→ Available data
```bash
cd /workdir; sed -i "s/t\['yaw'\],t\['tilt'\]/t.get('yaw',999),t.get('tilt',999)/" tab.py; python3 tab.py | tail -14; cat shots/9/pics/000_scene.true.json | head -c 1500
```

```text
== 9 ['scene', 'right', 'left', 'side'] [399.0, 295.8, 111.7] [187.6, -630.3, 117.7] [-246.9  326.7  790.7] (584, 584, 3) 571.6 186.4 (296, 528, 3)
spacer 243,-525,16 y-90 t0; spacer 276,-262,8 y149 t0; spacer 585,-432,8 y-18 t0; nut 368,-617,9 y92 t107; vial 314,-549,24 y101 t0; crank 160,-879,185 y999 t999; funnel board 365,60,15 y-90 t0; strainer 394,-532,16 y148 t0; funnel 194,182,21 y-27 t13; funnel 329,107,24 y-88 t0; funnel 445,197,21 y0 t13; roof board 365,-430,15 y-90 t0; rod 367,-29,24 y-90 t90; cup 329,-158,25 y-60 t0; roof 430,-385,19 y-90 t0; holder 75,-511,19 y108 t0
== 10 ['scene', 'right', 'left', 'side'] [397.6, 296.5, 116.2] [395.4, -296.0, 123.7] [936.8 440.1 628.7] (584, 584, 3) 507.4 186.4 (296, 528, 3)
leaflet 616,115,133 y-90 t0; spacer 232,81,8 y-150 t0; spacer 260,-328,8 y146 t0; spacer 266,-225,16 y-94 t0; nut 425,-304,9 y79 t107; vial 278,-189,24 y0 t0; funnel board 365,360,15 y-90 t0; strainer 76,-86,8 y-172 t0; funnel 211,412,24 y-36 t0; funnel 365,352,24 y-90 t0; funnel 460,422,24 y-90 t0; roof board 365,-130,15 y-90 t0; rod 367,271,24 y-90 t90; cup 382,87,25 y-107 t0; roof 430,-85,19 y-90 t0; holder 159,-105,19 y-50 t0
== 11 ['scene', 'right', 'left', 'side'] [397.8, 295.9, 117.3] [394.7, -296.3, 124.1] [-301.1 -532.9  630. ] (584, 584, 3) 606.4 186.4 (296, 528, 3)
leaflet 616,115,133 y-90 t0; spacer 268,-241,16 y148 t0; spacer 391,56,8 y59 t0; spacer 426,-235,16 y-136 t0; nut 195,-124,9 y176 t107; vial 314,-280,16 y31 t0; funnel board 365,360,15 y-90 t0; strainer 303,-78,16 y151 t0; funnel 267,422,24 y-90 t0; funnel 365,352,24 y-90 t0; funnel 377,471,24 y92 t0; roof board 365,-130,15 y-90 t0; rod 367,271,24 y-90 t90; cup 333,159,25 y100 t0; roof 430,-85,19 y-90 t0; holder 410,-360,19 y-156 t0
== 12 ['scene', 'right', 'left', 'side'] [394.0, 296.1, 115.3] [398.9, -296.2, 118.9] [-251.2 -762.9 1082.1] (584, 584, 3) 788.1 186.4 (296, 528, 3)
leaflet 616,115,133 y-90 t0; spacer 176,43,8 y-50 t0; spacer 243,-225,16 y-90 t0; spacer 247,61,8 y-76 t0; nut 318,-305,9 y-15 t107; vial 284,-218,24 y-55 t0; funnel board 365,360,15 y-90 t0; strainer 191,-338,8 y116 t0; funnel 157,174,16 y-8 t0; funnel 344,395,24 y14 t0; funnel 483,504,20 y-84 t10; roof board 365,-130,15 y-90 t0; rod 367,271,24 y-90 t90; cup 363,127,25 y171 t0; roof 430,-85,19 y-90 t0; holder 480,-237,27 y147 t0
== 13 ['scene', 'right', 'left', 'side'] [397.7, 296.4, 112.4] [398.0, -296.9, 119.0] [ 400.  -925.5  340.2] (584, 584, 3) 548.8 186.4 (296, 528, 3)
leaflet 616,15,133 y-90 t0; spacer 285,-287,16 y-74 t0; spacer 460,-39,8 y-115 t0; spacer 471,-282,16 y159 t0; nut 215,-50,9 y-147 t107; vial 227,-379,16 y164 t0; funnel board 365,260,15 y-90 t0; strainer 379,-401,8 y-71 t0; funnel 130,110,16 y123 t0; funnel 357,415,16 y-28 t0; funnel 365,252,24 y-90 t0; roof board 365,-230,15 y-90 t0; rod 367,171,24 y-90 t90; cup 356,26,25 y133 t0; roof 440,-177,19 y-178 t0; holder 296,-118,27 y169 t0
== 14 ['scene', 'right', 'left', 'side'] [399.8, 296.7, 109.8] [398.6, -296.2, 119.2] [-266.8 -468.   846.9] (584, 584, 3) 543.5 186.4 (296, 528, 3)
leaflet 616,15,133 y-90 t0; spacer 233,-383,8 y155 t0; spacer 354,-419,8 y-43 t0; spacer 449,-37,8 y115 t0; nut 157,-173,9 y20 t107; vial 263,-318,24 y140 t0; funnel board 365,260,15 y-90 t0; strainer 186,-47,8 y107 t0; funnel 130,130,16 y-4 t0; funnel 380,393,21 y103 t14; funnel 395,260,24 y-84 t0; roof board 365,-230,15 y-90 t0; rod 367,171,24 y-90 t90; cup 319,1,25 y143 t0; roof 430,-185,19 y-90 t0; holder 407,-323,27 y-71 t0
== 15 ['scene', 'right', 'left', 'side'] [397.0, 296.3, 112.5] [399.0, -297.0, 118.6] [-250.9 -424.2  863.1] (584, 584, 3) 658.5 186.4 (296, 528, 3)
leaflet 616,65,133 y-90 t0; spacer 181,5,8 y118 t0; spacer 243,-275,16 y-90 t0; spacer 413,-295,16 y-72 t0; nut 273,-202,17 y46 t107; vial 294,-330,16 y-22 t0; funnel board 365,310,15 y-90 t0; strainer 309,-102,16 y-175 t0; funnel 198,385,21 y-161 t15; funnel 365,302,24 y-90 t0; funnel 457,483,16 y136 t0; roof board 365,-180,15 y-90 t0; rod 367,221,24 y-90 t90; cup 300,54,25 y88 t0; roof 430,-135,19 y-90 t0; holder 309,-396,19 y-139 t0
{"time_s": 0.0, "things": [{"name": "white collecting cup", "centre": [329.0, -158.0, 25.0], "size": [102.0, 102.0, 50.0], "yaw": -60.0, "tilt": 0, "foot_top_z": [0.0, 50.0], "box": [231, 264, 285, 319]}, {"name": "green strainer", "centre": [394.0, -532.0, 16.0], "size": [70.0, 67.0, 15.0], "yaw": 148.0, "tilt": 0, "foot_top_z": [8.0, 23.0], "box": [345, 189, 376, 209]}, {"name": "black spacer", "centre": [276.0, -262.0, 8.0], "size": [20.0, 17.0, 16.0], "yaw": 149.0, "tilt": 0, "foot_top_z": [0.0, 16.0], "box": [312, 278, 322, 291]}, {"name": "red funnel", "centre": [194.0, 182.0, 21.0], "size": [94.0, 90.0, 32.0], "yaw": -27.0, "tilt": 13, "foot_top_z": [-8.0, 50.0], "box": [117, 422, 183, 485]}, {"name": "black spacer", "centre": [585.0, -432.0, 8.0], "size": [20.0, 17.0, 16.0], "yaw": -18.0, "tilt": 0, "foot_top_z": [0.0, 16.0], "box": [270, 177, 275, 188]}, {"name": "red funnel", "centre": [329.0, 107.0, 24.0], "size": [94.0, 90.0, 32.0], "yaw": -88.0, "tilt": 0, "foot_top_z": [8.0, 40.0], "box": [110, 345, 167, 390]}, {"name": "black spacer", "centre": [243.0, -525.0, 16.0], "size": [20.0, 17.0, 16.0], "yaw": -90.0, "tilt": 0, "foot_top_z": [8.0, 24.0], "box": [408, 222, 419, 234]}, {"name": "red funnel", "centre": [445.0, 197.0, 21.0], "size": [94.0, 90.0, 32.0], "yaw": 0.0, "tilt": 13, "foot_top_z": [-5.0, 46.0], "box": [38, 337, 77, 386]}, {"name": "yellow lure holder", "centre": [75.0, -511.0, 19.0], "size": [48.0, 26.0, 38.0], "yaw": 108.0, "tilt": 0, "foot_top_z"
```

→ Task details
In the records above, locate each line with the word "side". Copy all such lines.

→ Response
== 9 ['scene', 'right', 'left', 'side'] [399.0, 295.8, 111.7] [187.6, -630.3, 117.7] [-246.9  326.7  790.7] (584, 584, 3) 571.6 186.4 (296, 528, 3)
== 10 ['scene', 'right', 'left', 'side'] [397.6, 296.5, 116.2] [395.4, -296.0, 123.7] [936.8 440.1 628.7] (584, 584, 3) 507.4 186.4 (296, 528, 3)
== 11 ['scene', 'right', 'left', 'side'] [397.8, 295.9, 117.3] [394.7, -296.3, 124.1] [-301.1 -532.9  630. ] (584, 584, 3) 606.4 186.4 (296, 528, 3)
== 12 ['scene', 'right', 'left', 'side'] [394.0, 296.1, 115.3] [398.9, -296.2, 118.9] [-251.2 -762.9 1082.1] (584, 584, 3) 788.1 186.4 (296, 528, 3)
== 13 ['scene', 'right', 'left', 'side'] [397.7, 296.4, 112.4] [398.0, -296.9, 119.0] [ 400.  -925.5  340.2] (584, 584, 3) 548.8 186.4 (296, 528, 3)
== 14 ['scene', 'right', 'left', 'side'] [399.8, 296.7, 109.8] [398.6, -296.2, 119.2] [-266.8 -468.   846.9] (584, 584, 3) 543.5 186.4 (296, 528, 3)
== 15 ['scene', 'right', 'left', 'side'] [397.0, 296.3, 112.5] [399.0, -297.0, 118.6] [-250.9 -424.2  863.1] (584, 584, 3) 658.5 186.4 (296, 528, 3)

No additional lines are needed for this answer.